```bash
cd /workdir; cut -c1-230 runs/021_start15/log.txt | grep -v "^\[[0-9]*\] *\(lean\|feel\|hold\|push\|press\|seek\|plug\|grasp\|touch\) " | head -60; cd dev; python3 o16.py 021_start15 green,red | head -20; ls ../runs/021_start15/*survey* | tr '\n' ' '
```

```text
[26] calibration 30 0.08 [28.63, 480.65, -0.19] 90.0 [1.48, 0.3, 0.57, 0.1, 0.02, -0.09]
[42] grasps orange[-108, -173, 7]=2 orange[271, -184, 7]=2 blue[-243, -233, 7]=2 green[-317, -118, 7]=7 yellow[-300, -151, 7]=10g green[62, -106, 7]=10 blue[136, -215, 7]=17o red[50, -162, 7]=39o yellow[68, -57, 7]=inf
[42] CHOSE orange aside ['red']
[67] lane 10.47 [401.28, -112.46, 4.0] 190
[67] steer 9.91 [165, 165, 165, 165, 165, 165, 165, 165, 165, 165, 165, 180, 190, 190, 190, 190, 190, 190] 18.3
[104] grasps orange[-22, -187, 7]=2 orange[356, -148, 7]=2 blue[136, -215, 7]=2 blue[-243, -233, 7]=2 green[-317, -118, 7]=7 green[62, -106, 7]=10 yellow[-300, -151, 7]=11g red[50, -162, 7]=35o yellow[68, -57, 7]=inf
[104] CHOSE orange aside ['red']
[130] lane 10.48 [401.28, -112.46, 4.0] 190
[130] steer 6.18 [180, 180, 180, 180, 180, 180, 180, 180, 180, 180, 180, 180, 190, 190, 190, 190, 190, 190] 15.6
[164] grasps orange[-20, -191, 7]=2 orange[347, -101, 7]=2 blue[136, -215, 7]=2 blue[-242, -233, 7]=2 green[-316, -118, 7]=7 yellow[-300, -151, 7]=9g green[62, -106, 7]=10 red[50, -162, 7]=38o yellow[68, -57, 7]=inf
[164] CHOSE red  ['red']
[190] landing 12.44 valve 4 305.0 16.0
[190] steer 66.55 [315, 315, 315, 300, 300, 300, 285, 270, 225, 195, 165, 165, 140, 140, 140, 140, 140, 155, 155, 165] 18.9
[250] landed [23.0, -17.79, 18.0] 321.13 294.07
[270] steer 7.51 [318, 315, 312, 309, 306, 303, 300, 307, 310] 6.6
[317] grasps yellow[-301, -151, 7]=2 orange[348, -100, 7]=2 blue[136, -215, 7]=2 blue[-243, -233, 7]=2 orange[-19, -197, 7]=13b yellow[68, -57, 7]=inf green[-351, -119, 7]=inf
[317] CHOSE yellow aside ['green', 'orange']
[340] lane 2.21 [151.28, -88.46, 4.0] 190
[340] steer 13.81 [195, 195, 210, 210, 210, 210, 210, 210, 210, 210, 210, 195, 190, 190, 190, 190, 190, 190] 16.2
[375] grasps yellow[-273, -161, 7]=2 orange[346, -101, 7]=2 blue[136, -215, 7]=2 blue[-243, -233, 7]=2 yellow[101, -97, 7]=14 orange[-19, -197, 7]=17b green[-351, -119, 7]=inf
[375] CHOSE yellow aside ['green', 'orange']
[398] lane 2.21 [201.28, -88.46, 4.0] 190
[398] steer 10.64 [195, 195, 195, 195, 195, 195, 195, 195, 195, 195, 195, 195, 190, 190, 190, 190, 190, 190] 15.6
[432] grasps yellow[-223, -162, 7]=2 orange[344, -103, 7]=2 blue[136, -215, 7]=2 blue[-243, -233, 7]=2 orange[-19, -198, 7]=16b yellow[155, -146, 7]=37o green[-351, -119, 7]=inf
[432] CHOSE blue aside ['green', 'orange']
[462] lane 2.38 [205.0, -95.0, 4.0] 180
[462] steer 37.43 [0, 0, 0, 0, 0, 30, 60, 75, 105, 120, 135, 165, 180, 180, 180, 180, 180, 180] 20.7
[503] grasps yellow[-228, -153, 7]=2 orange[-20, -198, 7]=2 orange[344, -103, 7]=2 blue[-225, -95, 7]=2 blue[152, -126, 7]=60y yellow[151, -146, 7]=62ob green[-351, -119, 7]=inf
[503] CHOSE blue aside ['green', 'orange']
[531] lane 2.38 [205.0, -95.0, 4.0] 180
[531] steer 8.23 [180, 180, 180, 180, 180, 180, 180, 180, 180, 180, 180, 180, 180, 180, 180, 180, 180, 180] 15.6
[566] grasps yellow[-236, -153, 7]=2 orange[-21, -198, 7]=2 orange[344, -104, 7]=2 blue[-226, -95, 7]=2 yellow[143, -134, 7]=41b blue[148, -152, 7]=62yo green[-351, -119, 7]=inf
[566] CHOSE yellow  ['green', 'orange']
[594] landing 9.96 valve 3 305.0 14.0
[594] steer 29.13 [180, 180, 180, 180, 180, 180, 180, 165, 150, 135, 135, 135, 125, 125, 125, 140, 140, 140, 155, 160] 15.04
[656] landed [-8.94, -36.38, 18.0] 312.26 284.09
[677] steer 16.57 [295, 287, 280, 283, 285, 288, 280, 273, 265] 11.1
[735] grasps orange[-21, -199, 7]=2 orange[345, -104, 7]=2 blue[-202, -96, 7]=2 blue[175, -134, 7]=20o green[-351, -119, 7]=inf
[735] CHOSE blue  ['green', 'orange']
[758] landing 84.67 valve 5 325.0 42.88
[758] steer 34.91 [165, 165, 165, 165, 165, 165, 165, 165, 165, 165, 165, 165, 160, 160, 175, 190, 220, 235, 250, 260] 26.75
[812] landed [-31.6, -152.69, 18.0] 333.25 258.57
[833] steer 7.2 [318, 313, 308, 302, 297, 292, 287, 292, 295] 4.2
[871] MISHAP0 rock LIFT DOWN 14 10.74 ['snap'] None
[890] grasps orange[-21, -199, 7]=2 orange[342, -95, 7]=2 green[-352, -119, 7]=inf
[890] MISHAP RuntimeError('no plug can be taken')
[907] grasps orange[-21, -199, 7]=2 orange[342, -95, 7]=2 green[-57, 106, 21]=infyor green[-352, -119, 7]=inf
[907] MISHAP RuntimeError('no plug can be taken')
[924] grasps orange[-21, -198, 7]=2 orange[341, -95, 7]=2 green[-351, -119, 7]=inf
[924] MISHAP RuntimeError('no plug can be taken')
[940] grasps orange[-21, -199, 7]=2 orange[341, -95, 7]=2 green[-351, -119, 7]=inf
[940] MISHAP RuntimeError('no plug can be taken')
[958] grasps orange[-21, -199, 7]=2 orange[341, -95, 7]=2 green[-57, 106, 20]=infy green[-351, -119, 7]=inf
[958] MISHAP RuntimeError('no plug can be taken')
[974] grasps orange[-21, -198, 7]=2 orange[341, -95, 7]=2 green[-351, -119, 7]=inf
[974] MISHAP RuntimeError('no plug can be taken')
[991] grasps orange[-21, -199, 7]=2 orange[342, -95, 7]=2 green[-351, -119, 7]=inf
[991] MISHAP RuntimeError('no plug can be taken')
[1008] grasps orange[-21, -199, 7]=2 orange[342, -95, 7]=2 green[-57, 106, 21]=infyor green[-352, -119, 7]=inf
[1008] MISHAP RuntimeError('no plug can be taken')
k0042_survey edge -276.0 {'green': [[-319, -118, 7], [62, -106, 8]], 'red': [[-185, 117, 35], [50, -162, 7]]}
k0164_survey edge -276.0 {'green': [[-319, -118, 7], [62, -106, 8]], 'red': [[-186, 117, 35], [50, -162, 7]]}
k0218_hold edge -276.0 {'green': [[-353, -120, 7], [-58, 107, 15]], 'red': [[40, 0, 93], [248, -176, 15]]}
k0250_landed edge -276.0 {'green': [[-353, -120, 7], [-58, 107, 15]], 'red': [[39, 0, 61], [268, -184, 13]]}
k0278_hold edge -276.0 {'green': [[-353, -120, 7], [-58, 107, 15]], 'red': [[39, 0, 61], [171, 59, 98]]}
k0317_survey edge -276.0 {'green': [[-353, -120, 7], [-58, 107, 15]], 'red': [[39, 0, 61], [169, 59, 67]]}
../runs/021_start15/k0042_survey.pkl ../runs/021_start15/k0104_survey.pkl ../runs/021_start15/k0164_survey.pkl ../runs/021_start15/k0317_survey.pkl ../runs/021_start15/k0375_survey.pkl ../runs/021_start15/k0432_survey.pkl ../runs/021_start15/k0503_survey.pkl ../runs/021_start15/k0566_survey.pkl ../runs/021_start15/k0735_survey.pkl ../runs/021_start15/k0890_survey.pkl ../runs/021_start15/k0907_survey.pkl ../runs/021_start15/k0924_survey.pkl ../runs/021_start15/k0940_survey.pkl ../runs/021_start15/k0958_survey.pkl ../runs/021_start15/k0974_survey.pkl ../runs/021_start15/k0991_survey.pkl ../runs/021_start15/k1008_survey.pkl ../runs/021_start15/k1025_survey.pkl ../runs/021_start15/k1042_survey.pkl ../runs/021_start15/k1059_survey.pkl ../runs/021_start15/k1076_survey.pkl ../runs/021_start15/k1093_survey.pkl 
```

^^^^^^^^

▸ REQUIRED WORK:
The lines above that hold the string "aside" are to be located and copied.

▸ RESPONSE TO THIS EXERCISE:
[42] CHOSE orange aside ['red']
[104] CHOSE orange aside ['red']
[317] CHOSE yellow aside ['green', 'orange']
[375] CHOSE yellow aside ['green', 'orange']
[432] CHOSE blue aside ['green', 'orange']
[503] CHOSE blue aside ['green', 'orange']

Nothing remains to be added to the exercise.